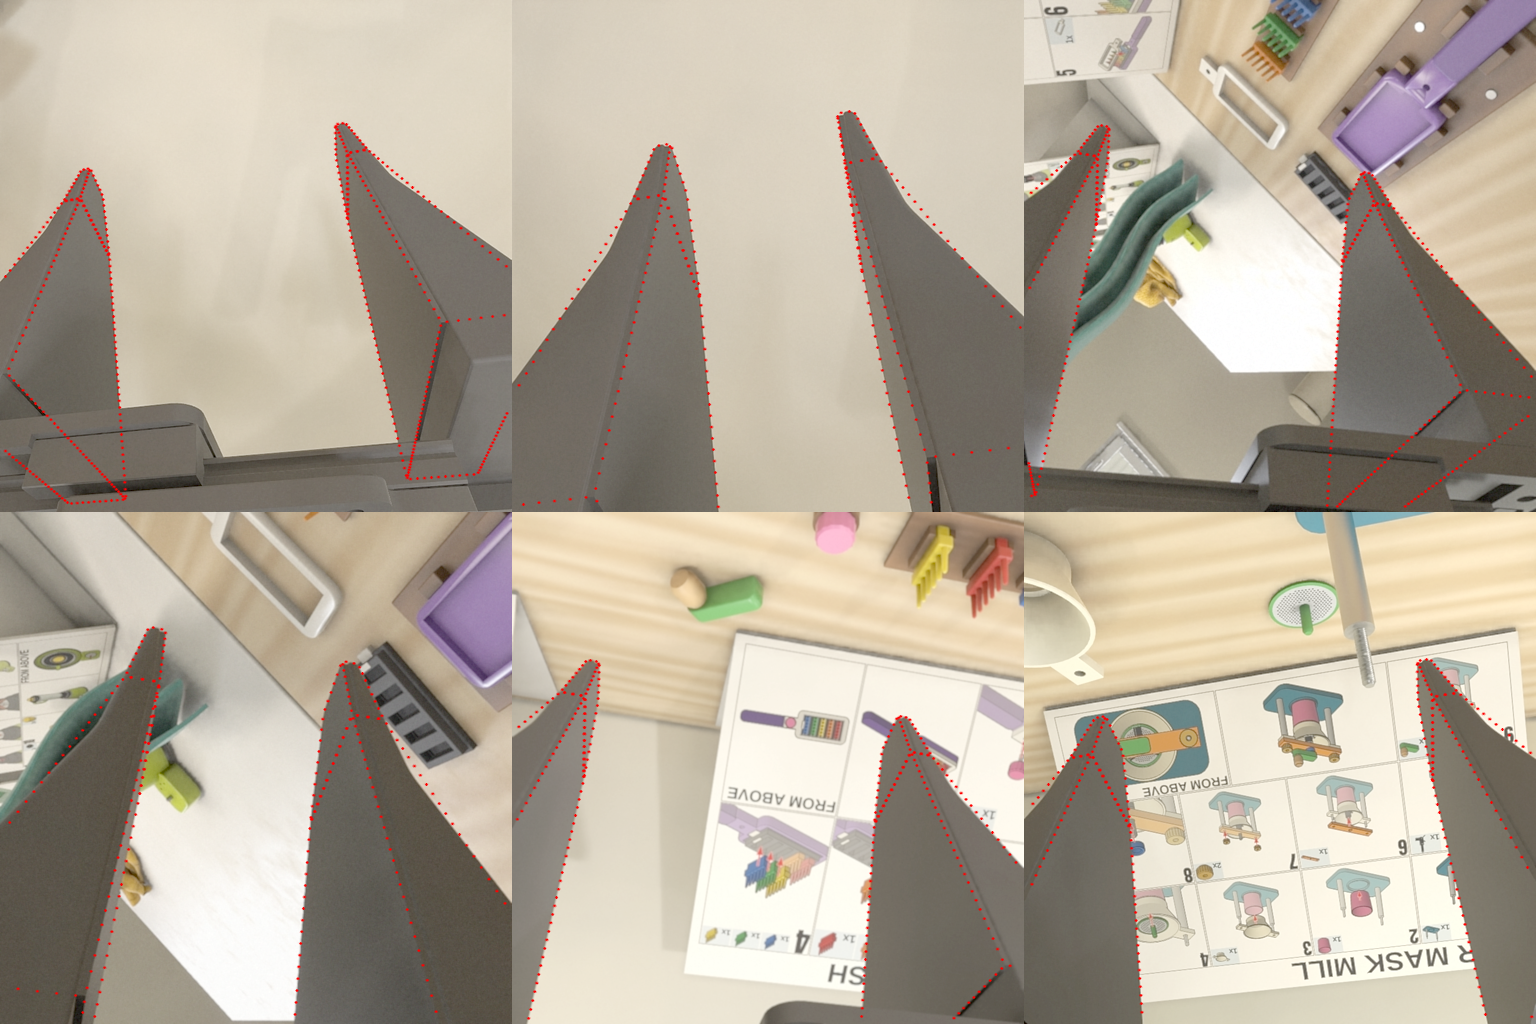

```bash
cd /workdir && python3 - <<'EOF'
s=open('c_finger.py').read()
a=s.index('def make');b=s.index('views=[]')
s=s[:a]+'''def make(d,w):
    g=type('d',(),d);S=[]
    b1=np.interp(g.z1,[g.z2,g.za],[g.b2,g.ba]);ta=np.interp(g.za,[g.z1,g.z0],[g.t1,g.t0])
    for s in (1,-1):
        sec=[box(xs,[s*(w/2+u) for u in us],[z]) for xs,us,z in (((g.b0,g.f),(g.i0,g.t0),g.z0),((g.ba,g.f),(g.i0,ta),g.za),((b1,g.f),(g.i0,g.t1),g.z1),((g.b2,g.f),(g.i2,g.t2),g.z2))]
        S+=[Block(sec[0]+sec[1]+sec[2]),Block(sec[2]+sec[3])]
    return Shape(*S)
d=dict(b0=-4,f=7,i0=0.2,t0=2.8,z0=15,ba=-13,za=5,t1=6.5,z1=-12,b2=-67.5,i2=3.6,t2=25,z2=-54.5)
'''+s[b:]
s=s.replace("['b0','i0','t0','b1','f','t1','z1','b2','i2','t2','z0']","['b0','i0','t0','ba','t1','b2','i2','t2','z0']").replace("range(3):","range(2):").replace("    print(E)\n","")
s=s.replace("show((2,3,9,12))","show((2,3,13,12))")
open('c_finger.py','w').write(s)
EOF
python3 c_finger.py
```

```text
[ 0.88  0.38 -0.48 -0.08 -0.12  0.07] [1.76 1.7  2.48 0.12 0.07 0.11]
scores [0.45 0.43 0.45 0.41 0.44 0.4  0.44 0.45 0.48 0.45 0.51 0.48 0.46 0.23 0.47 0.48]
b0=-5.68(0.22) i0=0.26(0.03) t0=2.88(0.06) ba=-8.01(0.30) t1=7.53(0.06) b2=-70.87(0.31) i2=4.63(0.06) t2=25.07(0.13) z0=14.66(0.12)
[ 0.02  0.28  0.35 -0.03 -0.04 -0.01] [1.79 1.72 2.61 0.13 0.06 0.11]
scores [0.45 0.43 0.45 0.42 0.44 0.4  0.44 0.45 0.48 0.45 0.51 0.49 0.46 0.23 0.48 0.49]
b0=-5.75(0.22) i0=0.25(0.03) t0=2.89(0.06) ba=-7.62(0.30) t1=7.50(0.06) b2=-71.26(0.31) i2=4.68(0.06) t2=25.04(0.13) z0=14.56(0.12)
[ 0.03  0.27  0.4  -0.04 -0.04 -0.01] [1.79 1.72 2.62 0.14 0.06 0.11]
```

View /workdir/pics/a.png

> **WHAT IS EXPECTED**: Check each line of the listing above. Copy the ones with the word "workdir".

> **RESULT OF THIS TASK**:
cd /workdir && python3 - <<'EOF'
View /workdir/pics/a.png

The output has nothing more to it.